2012年3月18日日曜日

悼む人/天童荒太・著

2011年7月22日
坂築静人は、見ず知らずの亡くなった人々を追悼して全国を渡り歩いており、密かに「悼む人」と呼ばれ、ネットでは名前が知れていた。生前その人は誰を愛し、誰に愛され、どのように人々に感謝されたかという事柄のみをきいてまわり、その人がどうして亡くなったか、という事に一切触れない彼の行為は、人々に賛否両論で受け入れられていく。当初、数日間の旅程であった彼の悼みの旅は、いつしか数年間、自宅に帰って程に。
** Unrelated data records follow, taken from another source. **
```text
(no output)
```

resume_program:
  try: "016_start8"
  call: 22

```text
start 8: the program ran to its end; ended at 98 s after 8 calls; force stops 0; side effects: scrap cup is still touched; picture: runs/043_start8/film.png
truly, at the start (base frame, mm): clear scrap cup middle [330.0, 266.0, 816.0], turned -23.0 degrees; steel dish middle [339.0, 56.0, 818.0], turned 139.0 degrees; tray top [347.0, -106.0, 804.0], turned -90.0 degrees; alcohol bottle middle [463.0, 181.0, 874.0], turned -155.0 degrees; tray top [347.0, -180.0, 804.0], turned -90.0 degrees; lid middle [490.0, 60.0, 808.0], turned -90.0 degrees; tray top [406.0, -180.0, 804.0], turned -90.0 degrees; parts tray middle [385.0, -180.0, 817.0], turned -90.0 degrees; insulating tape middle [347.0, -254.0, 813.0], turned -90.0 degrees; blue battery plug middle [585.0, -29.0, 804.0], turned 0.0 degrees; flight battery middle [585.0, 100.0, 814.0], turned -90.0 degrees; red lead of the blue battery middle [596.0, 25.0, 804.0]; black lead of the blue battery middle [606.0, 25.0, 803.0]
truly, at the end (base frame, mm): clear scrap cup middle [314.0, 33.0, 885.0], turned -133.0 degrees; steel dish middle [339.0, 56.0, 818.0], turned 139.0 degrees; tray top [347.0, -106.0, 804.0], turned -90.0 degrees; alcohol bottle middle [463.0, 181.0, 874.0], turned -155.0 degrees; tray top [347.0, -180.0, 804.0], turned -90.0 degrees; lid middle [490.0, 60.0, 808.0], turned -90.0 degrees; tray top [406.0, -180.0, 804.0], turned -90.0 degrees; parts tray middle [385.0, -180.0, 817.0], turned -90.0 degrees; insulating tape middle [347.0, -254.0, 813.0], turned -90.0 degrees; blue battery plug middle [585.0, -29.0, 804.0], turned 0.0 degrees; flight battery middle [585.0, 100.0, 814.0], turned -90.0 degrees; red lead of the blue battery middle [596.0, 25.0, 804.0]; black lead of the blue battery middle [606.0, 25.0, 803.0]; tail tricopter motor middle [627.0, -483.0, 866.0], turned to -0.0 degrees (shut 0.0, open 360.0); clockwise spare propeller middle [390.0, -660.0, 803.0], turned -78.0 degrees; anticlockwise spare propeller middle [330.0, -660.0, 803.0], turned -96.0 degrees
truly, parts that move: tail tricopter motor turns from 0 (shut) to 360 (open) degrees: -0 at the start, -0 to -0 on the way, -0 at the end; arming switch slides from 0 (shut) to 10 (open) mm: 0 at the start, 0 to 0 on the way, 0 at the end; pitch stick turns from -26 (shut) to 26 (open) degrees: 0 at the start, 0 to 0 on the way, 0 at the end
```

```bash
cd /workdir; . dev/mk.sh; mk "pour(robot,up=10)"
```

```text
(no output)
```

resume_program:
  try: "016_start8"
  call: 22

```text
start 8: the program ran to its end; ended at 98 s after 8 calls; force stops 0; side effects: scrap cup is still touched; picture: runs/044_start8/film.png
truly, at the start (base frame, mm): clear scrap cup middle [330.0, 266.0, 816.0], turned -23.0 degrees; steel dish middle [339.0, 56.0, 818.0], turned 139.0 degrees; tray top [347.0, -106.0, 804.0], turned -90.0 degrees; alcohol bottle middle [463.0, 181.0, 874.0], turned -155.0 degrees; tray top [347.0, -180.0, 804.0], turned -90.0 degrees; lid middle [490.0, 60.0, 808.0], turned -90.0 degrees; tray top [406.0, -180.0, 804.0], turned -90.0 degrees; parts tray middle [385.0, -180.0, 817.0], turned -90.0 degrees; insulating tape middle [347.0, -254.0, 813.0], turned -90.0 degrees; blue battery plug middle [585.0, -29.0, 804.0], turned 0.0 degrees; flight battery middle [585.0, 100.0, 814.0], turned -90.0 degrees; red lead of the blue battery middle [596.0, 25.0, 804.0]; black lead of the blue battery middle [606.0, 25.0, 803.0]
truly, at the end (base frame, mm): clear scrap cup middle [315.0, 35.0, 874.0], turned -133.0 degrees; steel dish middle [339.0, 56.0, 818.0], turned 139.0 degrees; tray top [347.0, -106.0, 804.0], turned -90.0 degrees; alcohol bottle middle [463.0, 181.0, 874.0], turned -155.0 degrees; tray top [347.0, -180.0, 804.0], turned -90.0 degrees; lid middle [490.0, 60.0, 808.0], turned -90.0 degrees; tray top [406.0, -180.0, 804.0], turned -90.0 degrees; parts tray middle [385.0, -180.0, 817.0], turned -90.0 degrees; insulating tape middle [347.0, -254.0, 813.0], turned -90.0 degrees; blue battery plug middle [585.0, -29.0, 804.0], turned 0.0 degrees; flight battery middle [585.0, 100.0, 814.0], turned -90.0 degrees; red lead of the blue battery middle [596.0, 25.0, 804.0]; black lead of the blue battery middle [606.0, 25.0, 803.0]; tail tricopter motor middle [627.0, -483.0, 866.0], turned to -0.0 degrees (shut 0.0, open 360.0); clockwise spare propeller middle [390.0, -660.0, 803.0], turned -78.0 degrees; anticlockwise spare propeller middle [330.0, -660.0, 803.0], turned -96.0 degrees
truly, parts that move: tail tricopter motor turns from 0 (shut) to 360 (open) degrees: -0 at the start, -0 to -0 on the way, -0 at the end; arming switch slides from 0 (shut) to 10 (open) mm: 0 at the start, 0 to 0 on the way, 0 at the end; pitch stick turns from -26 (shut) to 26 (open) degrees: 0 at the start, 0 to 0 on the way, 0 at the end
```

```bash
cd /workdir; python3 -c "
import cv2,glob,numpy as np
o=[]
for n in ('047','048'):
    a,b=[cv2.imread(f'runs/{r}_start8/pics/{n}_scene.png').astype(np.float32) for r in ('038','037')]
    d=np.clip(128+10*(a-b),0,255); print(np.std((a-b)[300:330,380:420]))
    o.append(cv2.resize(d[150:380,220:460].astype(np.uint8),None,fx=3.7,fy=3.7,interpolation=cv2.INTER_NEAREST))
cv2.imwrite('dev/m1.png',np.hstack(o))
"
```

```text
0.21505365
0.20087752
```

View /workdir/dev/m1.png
物語は、静人の悼む旅を中心に同調する女性の出現、最初は静人を偽善者と決めつけた記者が、様々な事件の後に改心していく過程、そして静人の母、巡子が、ガンに冒され余命数ヶ月で、徐々に衰弱していく様子が描かれる。最後は、唯一の理解者である奈儀倖世と関係を持つものの、倖世は、自分が愛される事で静人の悼む旅に支障が出る事を恐れ、又、自らも静人のように悼む人となるべく、別れを告げる。エピローグとして、巡子の死ぬ間際の話となり、死の直前、静人が母の臨終に間に合うところで終わる。